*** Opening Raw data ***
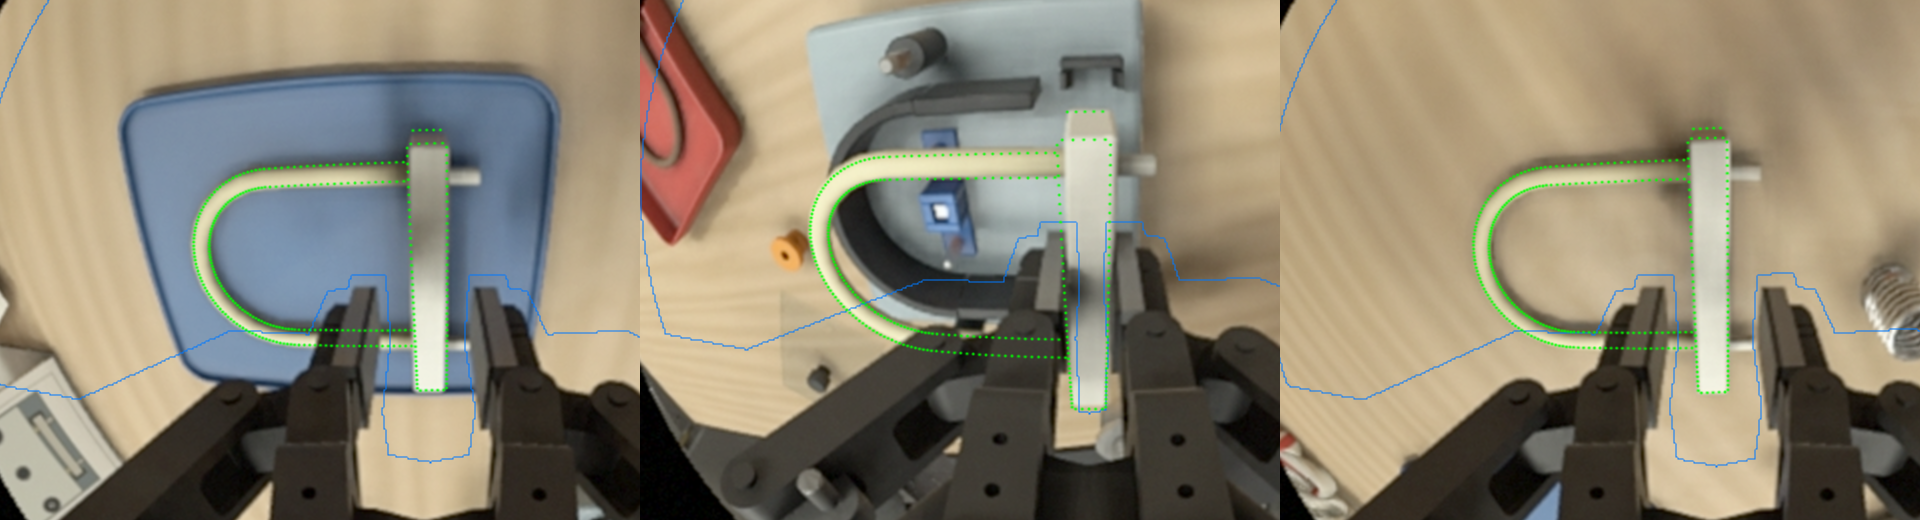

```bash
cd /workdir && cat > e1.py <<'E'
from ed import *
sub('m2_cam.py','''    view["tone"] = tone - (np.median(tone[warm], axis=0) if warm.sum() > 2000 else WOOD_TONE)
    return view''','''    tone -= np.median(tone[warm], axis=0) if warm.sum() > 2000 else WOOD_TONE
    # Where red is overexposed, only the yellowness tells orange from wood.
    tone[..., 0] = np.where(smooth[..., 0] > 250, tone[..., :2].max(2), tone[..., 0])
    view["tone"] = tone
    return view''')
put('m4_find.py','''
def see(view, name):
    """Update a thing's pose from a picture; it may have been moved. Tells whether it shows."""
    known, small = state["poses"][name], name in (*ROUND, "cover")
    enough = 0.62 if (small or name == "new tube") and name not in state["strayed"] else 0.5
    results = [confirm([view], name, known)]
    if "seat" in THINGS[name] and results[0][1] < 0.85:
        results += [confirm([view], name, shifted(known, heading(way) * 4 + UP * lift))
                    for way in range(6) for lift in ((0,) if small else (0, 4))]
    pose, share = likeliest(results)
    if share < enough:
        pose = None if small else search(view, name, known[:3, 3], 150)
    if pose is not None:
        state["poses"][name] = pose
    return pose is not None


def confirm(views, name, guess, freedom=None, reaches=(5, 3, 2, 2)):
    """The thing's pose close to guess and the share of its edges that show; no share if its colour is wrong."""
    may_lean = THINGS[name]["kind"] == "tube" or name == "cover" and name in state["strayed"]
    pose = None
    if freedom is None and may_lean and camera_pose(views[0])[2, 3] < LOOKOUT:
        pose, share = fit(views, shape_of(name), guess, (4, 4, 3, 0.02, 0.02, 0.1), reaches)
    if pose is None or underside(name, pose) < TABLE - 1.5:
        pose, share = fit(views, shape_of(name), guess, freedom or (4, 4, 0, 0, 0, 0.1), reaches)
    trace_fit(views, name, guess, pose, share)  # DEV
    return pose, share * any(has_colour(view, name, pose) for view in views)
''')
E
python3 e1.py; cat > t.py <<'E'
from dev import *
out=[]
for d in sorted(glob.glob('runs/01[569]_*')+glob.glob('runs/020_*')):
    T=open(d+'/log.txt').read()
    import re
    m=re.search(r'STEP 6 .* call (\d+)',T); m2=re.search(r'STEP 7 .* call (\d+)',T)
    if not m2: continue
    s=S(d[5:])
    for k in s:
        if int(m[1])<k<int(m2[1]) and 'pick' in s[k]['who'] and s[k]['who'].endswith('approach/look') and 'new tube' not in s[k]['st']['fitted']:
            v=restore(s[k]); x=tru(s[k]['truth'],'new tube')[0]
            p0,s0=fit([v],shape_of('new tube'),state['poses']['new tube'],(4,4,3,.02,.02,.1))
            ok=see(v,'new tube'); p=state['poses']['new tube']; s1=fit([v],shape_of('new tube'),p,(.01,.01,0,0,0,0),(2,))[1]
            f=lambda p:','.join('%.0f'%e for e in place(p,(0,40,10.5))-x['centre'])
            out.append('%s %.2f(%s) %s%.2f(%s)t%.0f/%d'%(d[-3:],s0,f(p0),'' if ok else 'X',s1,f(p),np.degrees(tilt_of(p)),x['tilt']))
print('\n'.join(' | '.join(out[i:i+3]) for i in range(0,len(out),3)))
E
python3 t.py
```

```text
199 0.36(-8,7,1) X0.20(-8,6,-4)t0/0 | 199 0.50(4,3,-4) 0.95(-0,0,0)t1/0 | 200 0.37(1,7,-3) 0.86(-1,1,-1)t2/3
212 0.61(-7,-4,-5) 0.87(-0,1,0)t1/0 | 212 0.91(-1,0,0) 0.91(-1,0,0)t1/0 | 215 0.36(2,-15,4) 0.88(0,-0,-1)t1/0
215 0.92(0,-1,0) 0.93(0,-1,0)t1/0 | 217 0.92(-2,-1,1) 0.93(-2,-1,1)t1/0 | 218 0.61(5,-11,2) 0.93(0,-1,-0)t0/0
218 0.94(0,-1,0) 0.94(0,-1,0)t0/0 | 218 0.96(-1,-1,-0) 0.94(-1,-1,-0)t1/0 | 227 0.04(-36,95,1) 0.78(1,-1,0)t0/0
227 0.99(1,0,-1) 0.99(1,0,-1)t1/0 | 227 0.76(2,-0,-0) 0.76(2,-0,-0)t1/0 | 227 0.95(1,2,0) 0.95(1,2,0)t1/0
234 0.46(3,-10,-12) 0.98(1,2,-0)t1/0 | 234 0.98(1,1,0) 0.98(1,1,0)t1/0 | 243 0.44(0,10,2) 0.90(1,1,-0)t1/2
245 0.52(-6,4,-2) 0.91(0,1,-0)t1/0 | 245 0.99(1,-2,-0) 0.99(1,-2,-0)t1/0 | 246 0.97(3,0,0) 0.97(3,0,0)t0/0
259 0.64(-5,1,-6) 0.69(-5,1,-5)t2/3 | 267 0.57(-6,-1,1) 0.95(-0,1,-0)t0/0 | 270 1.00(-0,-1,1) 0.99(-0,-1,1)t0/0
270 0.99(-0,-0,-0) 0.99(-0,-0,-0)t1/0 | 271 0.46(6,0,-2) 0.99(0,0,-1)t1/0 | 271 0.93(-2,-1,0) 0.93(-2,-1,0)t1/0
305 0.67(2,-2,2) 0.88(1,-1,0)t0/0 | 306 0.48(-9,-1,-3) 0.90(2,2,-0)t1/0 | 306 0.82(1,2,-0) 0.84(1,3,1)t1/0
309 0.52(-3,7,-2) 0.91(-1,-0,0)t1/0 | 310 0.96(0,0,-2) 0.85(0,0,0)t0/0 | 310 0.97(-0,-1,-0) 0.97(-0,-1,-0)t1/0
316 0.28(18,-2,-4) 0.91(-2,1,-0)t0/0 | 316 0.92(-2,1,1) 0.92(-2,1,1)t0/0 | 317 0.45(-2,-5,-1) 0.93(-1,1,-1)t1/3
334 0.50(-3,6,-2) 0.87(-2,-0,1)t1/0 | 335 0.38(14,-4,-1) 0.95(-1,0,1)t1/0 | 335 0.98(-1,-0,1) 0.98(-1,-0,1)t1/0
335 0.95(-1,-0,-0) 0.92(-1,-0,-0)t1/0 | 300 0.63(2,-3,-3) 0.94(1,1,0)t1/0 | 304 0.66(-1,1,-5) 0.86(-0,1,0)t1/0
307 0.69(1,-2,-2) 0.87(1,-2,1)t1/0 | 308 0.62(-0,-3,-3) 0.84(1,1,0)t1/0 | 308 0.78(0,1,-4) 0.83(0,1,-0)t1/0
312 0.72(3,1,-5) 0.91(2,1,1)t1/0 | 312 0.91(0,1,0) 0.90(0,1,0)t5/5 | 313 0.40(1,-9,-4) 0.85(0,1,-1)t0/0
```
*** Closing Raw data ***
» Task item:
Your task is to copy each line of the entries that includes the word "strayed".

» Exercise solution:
    enough = 0.62 if (small or name == "new tube") and name not in state["strayed"] else 0.5
    may_lean = THINGS[name]["kind"] == "tube" or name == "cover" and name in state["strayed"]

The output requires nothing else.